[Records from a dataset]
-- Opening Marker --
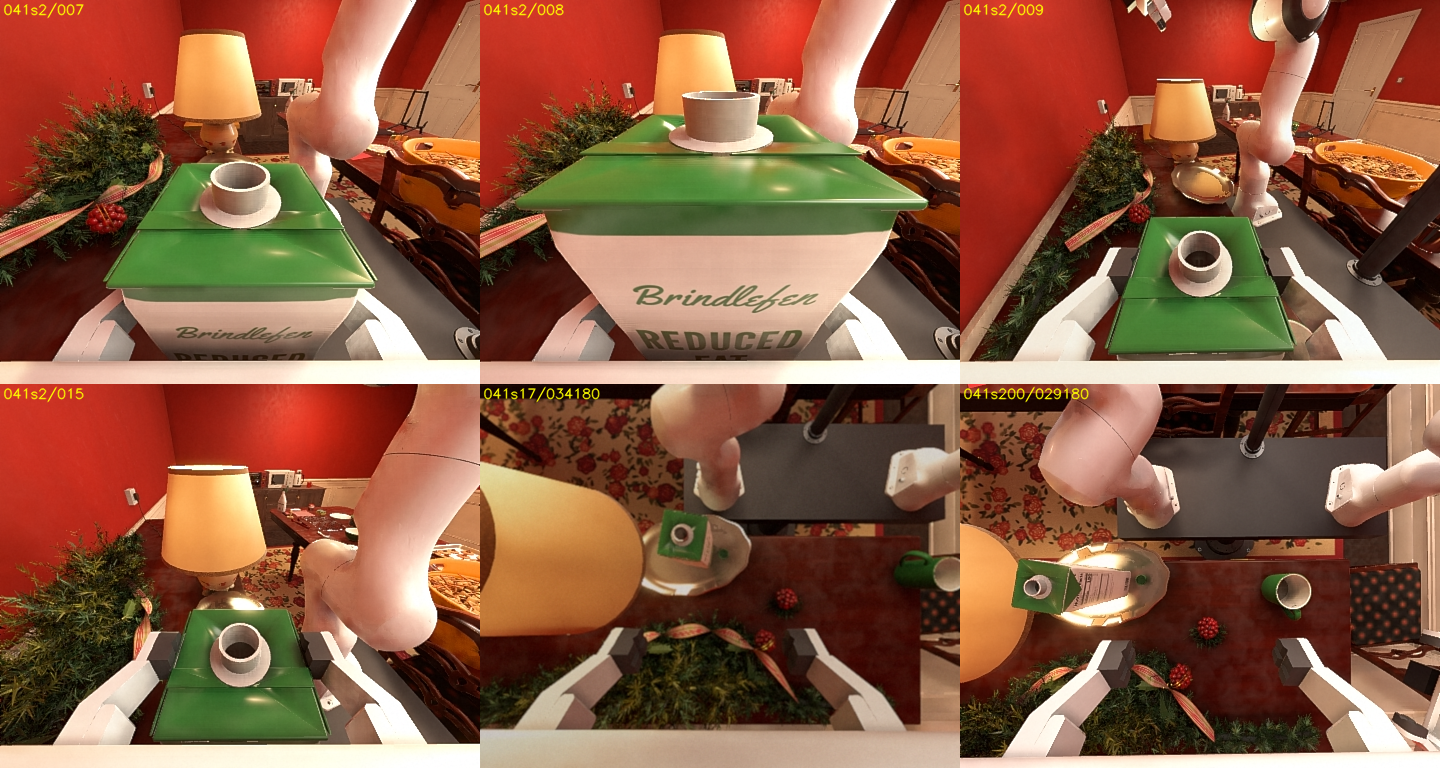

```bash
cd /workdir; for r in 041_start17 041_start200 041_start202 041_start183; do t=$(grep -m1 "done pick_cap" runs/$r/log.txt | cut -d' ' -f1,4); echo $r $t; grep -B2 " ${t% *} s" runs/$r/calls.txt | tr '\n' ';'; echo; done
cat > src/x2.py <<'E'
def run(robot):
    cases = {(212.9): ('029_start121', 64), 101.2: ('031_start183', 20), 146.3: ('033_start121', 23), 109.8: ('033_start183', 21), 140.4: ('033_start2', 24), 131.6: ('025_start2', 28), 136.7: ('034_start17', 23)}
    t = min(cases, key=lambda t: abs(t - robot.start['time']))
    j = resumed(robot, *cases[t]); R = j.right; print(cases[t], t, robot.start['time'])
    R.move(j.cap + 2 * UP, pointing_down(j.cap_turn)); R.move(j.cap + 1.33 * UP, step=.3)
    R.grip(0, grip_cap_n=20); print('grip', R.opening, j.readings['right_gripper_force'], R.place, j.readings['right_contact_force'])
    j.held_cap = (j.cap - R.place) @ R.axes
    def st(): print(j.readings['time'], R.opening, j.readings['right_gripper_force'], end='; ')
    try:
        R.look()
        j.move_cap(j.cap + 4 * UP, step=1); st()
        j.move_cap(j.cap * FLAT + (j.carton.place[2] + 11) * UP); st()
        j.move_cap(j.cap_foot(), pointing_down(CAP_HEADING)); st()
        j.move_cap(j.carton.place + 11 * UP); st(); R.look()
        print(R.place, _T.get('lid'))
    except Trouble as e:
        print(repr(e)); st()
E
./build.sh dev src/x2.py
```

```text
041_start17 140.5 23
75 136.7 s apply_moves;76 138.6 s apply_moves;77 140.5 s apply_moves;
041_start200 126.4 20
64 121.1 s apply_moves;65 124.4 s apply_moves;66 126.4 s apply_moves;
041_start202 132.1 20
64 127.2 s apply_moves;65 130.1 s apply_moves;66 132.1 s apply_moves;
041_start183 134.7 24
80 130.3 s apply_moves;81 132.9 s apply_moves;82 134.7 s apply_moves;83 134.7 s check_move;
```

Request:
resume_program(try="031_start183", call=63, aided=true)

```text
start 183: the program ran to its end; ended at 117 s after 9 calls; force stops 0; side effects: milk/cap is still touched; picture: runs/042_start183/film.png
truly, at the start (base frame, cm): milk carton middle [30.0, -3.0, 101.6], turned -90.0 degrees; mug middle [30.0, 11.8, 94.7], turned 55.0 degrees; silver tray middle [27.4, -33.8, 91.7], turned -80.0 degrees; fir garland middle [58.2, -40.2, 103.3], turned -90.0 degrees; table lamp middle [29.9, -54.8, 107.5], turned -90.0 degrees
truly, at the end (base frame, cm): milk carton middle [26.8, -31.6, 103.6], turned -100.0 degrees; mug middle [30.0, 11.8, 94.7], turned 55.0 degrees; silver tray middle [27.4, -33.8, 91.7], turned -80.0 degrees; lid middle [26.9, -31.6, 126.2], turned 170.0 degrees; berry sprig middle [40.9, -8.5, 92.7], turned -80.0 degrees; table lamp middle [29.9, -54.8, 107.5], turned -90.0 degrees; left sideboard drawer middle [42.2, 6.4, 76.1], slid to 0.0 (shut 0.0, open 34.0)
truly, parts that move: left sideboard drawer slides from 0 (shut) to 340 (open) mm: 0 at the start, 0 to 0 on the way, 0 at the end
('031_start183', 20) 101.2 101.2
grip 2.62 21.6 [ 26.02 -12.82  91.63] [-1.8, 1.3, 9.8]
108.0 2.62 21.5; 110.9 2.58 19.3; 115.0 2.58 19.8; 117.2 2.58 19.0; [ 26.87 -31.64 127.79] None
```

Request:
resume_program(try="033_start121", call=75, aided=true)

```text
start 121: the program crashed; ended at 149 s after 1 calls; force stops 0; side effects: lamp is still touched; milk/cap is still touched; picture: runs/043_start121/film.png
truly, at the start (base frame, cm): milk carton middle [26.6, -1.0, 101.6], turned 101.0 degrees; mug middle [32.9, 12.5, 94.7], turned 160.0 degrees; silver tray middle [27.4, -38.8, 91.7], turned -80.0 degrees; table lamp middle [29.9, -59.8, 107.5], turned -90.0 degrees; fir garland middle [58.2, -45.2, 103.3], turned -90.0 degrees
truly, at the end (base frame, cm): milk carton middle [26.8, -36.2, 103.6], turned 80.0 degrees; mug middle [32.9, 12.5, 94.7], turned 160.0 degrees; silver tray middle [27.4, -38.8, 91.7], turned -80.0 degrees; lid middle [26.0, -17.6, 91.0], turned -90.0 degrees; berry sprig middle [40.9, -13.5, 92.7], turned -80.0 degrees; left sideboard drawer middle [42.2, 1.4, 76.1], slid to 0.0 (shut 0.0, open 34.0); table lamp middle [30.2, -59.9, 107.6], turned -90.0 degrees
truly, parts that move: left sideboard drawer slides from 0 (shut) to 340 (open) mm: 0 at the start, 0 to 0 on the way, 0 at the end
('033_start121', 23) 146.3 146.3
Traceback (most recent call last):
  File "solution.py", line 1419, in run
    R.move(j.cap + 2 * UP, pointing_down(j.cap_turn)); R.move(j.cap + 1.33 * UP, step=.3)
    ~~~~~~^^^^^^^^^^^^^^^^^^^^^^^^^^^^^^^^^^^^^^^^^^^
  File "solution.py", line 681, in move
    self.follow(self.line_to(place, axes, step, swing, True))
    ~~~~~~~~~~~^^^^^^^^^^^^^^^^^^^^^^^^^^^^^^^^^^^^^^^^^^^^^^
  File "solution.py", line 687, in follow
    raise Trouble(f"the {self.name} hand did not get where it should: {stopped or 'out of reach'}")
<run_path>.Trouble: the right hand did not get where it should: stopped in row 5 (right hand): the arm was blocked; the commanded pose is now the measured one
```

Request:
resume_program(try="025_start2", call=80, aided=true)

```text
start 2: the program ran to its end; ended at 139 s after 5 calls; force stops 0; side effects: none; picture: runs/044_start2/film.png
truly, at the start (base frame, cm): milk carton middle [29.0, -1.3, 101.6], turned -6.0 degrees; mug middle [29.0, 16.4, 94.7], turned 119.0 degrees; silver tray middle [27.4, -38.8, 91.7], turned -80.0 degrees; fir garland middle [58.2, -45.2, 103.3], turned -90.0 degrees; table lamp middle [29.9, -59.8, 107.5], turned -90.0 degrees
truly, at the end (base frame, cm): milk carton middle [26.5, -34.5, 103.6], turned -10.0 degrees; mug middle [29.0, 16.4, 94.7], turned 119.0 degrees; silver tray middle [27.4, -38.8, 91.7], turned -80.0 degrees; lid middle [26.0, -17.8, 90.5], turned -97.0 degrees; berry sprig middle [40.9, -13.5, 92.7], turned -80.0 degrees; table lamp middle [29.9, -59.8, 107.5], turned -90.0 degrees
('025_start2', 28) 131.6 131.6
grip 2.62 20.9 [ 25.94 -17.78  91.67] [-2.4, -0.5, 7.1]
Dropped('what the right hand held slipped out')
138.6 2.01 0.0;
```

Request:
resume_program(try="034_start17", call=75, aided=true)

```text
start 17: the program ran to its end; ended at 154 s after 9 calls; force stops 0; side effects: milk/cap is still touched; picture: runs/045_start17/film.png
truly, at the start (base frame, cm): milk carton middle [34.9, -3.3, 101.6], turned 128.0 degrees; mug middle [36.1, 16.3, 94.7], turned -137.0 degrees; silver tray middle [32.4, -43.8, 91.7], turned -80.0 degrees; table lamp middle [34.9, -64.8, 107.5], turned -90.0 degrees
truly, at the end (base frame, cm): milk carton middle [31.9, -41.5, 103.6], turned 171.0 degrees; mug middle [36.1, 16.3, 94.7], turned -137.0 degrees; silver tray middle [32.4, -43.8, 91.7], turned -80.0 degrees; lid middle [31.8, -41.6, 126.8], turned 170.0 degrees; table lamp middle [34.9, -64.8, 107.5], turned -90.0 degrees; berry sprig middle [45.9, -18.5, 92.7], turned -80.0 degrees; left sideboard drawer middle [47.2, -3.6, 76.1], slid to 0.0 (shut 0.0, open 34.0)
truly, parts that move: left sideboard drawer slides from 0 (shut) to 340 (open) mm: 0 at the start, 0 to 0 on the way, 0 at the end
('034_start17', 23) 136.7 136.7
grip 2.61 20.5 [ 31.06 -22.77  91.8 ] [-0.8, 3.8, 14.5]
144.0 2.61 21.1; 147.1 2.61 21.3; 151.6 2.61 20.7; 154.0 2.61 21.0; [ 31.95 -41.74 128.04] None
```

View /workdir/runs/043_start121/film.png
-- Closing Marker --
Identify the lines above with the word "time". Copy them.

    t = min(cases, key=lambda t: abs(t - robot.start['time']))
    j = resumed(robot, *cases[t]); R = j.right; print(cases[t], t, robot.start['time'])
    def st(): print(j.readings['time'], R.opening, j.readings['right_gripper_force'], end='; ')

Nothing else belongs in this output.